Si conoce todo aquello, si no espera que por su cara de hormigón la cena esté hecha y la basura sacada, si no se queda ella con la niña mientras él se va a jugar al futbito y al pádel dos veces a la semana sin ninguna compensación, tal vez no. Sólo las lindes y las veredas de una relación pueden definirla. ¿Qué asegura encontrar mayor igualdad en una relación abierta (donde una de las partes normalmente propone a la otra dejar la puerta encajada y en la que la atención, que no es sino la aplicación del amor, se atomiza) que en una estructurada por dos? El amor siempre vincula, por fuerza y por naturaleza. 

El amor es un don, algo que no se elige, sino que se recibe, casi un talento, como lo es cantar bien, una piel sin puntos negros o saber hacer de cabeza divisiones con decimales. No hay, por lo general, mérito en hallarlo y convertir su persecución en objetivo de vida encamina a la amargura. El amor no se busca. El amor se encuentra.

Escribía Didion que el matrimonio es tiempo y su negación. Desde la veintena, cuenta en El año del pensamiento mágico, siempre se había visto a través de los ojos de John, benevolentes, miopes al paso del tiempo.

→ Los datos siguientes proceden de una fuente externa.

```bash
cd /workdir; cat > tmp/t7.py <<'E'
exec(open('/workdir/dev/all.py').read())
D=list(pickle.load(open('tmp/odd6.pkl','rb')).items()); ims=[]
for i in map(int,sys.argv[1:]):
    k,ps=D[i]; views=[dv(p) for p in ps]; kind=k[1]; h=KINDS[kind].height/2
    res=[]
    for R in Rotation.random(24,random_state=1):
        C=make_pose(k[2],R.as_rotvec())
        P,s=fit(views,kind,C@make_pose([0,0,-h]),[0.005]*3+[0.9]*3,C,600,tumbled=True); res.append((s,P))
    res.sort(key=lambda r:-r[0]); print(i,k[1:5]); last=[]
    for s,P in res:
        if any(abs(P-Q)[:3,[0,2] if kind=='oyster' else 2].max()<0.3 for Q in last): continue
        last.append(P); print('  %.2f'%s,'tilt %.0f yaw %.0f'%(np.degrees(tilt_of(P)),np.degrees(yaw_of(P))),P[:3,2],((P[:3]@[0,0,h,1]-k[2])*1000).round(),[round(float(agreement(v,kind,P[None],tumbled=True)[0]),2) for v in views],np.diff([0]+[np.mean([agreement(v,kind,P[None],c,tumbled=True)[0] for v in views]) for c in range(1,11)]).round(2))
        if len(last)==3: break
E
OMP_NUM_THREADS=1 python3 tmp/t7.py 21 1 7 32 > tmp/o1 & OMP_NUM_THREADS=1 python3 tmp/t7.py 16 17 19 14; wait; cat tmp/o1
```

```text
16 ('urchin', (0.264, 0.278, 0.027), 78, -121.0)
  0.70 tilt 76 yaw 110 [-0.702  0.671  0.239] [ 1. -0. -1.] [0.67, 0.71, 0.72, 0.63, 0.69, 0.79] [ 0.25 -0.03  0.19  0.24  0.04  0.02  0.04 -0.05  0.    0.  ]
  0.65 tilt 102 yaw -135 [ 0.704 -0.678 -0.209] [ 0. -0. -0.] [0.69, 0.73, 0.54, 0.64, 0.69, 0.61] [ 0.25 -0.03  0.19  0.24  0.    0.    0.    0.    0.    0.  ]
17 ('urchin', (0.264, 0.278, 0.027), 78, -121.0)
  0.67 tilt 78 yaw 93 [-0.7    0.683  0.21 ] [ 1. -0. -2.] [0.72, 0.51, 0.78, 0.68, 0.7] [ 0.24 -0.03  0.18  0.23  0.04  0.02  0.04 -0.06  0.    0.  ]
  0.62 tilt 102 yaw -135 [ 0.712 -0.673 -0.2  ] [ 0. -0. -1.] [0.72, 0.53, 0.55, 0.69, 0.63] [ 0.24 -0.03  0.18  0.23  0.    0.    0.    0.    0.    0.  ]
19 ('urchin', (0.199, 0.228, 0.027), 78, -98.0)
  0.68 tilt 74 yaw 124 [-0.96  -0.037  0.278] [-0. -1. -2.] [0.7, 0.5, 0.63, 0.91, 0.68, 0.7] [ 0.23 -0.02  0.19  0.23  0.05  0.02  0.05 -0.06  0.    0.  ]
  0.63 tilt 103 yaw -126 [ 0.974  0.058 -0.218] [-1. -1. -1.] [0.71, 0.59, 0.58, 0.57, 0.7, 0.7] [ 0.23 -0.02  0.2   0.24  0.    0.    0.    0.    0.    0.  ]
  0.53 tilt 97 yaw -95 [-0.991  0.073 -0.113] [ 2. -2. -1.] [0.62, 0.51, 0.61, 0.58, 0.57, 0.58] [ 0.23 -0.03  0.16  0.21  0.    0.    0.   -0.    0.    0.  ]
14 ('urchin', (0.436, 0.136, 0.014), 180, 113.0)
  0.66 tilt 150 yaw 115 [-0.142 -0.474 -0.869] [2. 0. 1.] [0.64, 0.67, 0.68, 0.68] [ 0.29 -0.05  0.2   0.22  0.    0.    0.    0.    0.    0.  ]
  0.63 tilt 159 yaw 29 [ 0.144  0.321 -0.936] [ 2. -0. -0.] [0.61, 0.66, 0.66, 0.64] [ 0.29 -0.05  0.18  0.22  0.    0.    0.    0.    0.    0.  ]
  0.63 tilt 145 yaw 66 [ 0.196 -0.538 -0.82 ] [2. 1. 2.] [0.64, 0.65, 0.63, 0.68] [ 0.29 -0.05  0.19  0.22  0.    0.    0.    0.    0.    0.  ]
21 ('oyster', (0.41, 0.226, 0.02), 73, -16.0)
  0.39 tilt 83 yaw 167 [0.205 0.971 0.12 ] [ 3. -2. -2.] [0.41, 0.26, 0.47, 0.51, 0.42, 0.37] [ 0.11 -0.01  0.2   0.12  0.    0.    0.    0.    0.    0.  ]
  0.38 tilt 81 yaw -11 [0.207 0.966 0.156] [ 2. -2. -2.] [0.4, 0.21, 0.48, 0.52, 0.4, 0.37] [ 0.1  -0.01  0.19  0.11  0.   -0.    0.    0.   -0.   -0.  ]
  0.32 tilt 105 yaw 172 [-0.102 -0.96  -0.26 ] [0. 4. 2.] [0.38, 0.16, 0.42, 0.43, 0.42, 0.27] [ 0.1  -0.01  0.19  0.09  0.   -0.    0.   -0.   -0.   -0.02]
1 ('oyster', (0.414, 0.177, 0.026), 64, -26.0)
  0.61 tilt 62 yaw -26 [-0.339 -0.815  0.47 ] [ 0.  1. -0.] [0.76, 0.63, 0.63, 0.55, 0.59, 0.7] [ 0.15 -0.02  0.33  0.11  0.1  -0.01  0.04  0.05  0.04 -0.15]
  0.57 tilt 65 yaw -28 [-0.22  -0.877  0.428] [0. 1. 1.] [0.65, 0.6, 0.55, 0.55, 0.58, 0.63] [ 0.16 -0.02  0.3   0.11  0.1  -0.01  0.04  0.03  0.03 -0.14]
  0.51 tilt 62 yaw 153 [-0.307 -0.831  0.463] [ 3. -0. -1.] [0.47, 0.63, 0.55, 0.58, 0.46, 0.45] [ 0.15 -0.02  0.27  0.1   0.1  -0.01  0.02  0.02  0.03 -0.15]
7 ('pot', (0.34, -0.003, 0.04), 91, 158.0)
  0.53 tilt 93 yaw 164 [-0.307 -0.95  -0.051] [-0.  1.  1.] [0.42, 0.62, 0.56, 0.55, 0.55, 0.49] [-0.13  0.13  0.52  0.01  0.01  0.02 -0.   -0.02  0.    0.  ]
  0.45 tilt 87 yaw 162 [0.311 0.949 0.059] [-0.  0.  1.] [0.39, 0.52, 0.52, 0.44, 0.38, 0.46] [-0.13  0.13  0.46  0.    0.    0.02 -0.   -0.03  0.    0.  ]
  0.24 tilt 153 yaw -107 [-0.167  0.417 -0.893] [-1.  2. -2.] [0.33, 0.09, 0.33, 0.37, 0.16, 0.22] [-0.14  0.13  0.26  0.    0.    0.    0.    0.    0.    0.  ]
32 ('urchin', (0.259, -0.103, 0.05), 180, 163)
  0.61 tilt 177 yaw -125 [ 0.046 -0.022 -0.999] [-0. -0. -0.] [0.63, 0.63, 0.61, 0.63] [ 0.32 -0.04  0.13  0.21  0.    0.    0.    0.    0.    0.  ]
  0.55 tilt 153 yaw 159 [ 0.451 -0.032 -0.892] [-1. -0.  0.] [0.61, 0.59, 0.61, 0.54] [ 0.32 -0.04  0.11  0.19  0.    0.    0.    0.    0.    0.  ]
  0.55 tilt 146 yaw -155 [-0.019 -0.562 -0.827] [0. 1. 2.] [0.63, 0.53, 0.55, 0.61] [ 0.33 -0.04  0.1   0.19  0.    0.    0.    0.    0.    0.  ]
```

Ahora que su marido había muerto, se sentía de golpe mayor. Con él al lado, los años se habían elidido. Sin él, los años le jarreaban sobre la espalda. De golpe supo que los demás la veían como una anciana viuda. En su matrimonio siempre había sido joven. O al menos, la misma. La muerte del otro, redondeaba, es también la propia. 

Parte del disparate de quien le ladra a Rigoberta Bandini nace de trasfundir la jerarquía de valores personal a su artista favorito de turno y pretender que se limite a su representación, como si fuera un político con el deber de interpretar y ejecutar la voluntad del pueblo. El despropósito es también no haber salido del ídem mental y empeñarse en que sólo la propia es la idea correcta de la felicidad.

La necedad es permitirse estar tan henchido de hiel que te amargue la miel ajena. Quién no querría ser joven hasta la muerte. Aunque incluya una canción con las palabras forever crush.